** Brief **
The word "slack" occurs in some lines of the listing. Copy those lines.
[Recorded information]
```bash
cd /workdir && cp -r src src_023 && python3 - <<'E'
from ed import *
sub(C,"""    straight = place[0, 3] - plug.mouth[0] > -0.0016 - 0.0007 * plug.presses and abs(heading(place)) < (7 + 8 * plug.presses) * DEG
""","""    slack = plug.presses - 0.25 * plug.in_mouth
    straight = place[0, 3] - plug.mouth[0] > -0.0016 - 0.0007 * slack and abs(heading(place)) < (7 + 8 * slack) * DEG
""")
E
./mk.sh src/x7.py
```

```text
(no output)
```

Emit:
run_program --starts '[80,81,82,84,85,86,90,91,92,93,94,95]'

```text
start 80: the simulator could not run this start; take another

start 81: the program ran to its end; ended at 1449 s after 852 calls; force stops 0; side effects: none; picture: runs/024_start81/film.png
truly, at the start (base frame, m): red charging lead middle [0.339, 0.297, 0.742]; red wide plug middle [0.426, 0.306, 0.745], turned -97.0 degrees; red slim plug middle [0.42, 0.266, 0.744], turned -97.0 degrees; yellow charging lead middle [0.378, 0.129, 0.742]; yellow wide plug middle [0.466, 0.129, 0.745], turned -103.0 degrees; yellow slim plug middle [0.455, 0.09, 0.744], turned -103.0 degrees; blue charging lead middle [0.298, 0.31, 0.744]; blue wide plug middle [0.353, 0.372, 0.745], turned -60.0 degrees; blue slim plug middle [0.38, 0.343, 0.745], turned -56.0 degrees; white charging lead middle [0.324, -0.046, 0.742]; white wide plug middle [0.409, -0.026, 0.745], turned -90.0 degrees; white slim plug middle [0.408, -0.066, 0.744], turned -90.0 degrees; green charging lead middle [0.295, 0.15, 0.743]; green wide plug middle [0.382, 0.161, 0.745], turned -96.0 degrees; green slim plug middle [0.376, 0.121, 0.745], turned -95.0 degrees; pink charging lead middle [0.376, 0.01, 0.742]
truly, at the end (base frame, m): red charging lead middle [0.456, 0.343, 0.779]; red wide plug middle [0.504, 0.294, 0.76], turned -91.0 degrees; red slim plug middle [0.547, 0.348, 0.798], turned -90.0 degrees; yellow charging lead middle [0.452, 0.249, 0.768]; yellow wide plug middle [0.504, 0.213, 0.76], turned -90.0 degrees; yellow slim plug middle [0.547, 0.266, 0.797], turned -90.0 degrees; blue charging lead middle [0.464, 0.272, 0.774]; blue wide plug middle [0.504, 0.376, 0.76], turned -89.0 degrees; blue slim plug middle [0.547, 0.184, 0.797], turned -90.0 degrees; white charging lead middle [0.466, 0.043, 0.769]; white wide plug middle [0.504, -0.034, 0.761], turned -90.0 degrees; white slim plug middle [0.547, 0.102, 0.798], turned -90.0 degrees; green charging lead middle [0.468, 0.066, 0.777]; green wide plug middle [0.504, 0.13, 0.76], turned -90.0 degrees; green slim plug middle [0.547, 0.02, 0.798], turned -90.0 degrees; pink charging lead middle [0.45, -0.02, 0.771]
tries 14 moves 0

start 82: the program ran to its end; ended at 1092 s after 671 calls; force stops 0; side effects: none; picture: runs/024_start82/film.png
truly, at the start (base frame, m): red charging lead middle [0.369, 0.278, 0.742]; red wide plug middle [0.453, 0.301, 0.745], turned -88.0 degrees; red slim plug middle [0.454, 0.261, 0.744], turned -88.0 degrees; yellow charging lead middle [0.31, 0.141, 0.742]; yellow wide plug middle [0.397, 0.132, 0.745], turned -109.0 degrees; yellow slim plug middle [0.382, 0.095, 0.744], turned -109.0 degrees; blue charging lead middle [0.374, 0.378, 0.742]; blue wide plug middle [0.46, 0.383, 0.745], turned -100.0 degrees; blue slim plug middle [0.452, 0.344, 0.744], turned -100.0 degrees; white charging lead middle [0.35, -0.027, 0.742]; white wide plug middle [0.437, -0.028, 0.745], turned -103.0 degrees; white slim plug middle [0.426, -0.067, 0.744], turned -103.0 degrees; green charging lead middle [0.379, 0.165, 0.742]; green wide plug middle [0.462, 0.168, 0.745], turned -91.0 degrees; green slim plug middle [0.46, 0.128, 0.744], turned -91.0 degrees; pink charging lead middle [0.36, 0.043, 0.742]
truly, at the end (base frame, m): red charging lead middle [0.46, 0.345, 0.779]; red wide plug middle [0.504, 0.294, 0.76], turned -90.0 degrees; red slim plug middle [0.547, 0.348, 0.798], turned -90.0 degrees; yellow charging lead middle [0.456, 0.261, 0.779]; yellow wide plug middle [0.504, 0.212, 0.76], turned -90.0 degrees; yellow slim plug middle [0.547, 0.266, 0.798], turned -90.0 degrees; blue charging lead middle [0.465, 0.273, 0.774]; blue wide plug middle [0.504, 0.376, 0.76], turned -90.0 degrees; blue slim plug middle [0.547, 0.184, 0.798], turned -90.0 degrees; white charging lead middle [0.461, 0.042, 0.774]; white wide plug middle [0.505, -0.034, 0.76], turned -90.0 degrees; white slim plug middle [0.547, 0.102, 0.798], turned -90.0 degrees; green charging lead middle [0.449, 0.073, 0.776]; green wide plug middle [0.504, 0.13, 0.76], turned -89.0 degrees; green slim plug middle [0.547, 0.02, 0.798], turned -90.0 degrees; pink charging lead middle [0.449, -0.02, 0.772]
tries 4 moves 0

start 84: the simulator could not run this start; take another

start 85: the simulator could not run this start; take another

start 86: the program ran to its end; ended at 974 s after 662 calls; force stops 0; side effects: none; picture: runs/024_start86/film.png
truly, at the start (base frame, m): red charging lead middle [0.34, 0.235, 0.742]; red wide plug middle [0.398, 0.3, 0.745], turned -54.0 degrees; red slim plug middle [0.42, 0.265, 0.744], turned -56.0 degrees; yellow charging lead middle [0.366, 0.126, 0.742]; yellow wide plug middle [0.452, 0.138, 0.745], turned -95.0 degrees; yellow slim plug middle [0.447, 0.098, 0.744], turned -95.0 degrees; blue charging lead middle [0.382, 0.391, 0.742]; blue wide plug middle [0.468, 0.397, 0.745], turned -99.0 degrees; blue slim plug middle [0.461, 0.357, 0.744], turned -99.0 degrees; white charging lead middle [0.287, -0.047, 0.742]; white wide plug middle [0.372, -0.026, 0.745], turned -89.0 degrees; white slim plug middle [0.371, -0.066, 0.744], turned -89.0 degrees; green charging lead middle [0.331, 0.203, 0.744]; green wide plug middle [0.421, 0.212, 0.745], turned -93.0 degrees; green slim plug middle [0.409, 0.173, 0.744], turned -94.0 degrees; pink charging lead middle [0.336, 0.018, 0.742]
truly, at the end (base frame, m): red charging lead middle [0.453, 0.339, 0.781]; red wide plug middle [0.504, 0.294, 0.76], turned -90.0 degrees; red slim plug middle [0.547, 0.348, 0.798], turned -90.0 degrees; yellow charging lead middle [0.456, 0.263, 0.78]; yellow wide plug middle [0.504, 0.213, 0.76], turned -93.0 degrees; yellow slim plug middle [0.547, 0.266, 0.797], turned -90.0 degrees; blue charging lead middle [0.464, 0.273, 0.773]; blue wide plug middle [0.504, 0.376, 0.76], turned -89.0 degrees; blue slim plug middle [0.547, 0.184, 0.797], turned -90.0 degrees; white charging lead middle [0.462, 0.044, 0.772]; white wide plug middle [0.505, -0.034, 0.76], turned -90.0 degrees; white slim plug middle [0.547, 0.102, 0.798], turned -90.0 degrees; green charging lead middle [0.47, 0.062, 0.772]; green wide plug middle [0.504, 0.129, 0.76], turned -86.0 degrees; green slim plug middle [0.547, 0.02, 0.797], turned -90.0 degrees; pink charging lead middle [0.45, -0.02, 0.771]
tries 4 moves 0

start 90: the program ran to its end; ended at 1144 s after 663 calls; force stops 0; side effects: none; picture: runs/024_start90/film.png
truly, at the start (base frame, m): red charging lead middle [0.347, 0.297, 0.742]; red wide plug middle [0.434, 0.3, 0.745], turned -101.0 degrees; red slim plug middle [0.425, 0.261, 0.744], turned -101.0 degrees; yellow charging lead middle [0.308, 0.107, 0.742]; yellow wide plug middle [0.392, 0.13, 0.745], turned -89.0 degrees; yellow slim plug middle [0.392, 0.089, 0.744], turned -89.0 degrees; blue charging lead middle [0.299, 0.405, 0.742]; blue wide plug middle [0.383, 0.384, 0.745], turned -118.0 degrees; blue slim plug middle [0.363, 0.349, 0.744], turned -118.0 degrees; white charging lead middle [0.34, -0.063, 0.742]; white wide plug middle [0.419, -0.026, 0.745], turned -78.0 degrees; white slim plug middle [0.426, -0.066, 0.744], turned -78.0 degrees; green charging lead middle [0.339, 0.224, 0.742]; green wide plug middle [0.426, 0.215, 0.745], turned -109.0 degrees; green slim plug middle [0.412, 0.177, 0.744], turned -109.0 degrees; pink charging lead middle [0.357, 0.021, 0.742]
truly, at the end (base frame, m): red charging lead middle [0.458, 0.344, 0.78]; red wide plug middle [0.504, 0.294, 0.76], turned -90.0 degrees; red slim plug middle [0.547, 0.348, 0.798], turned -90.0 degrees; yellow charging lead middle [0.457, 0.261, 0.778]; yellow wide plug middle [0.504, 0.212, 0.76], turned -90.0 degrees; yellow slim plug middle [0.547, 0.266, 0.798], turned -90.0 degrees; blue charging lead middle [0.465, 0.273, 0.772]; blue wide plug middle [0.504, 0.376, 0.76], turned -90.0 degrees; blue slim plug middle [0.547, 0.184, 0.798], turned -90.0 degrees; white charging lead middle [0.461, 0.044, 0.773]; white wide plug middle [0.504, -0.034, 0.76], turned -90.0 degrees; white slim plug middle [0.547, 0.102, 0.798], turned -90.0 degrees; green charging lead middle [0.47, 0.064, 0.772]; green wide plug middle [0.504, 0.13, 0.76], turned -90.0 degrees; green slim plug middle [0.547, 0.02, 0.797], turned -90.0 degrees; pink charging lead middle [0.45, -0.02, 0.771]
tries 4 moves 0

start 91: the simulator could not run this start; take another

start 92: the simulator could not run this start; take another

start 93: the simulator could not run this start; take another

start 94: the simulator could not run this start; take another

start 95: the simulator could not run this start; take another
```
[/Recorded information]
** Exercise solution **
""","""    slack = plug.presses - 0.25 * plug.in_mouth
    straight = place[0, 3] - plug.mouth[0] > -0.0016 - 0.0007 * slack and abs(heading(place)) < (7 + 8 * slack) * DEG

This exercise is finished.